You heard that one right; global warming is to blame for rising insurance rates. Specifically, the weather caused by global warming is to blame. Unfortunately, global warming has nasty effects upon the weather. This has led to more insurance claims in the past few years than the industry has ever faced before.
At the same time insurance companies are dealing with this, they’re also facing a rise in fatal accidents. Fatal accidents are, of course, very expensive, as the insurer must pay the victim’s family for their loss. Such accidents may even make insurer pay for funeral costs.
What This Means For Us
The factors mentioned above (as well as a few others) make it far more difficult for insurers to turn a profit. Their response to these changes is raising the rates. Unfortunately, that means we as citizens must foot the bill for problems we have no say in.
However, there is still hope. We as Americans can solve any problem by making it public. To remove these problems, we must only inform others. An informed nation is a strong nation. We can work together to remove said problems. By doing so, our future will become brighter.
Who is secured by auto insurance and under what circumstances?
Your auto insurance policy covers you and other family members under your plan. Regardless of whether you’re driving your car or someone else’s. Additionally, your policy also provides coverage if someone who is not on your policy is driving your car. But this person needs your permission to operate the vehicle.
The auto policy you own only covers personal driving. Despite whether you are commuting to work or taking a trip. You insurance will not provide coverage if you use your car for commercial purposes. For example, delivering pizza. Moreover, coverage will also be neglected if you use your car to provide transportation to others through a ride-sharing service such as Uber or Lyft. However, some auto insurers are now offering supplemental insurance products. This extends coverage for vehicle owners providing ride-sharing services.
Is Auto Insurance Mandatory or not?
Auto insurance conditions are different for each state. Nonetheless, your lender may have his own requirements if you’re financing a car. Below is a list of what car owners want you to carry in every state:
- Bodily injury liability – This covers any costs that deals with injuries or death that you or another driver is responsible for while driving your car.
- Property damage liability – Reimburses others for the damage caused by you or another driver operating your vehicle.

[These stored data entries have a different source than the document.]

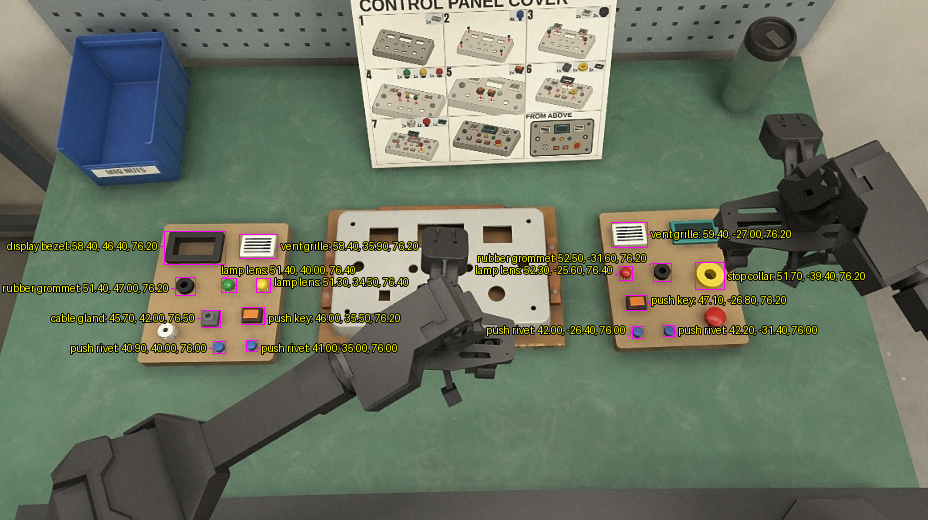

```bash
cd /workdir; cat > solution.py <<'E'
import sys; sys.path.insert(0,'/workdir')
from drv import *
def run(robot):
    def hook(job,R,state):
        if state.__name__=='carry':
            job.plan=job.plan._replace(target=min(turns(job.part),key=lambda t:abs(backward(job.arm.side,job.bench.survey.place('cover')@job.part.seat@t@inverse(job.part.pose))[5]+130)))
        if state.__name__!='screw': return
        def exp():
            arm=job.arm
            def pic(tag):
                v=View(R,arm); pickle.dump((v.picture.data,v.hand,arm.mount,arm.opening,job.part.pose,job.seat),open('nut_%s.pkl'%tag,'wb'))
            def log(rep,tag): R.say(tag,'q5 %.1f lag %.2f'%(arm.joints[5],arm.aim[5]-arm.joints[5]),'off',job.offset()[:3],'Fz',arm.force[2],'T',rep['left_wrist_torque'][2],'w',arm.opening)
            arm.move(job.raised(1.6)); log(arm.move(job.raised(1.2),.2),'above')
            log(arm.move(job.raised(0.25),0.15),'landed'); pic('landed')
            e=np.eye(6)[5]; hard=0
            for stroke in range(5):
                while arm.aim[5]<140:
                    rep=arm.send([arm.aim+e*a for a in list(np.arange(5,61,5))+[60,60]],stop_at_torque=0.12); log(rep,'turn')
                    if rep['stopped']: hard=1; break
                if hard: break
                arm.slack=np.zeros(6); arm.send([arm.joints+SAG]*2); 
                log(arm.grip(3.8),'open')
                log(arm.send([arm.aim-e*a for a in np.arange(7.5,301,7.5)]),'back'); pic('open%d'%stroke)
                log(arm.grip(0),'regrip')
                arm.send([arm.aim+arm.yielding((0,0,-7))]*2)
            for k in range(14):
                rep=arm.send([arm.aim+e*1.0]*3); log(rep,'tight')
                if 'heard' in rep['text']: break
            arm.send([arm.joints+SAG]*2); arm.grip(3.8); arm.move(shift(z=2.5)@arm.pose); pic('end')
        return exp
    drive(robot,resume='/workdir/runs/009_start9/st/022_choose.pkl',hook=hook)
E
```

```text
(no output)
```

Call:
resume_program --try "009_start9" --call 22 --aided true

Accidents include hitting other vehicles or property such as a fence, building or utility pole.
Furthermore, other states require that you to bear:
- Medical payments or personal injury protection (PIP). This provides reimbursement for medical expenses that involves injuries to you or your passengers. In addition, lost wages and other expenses are also paid off.
- Uninsured motorist coverage reimburses you when an accident involves a driver who does not have auto insurance. For instance, a hit-and-run scenario. You can buy uninsured motorist coverage as well. This will pay off the amount that another driver lacks to pay during a serious accident.
Therefore, consider adding PIP and uninsured motorist coverage to your policy for greater financial protection.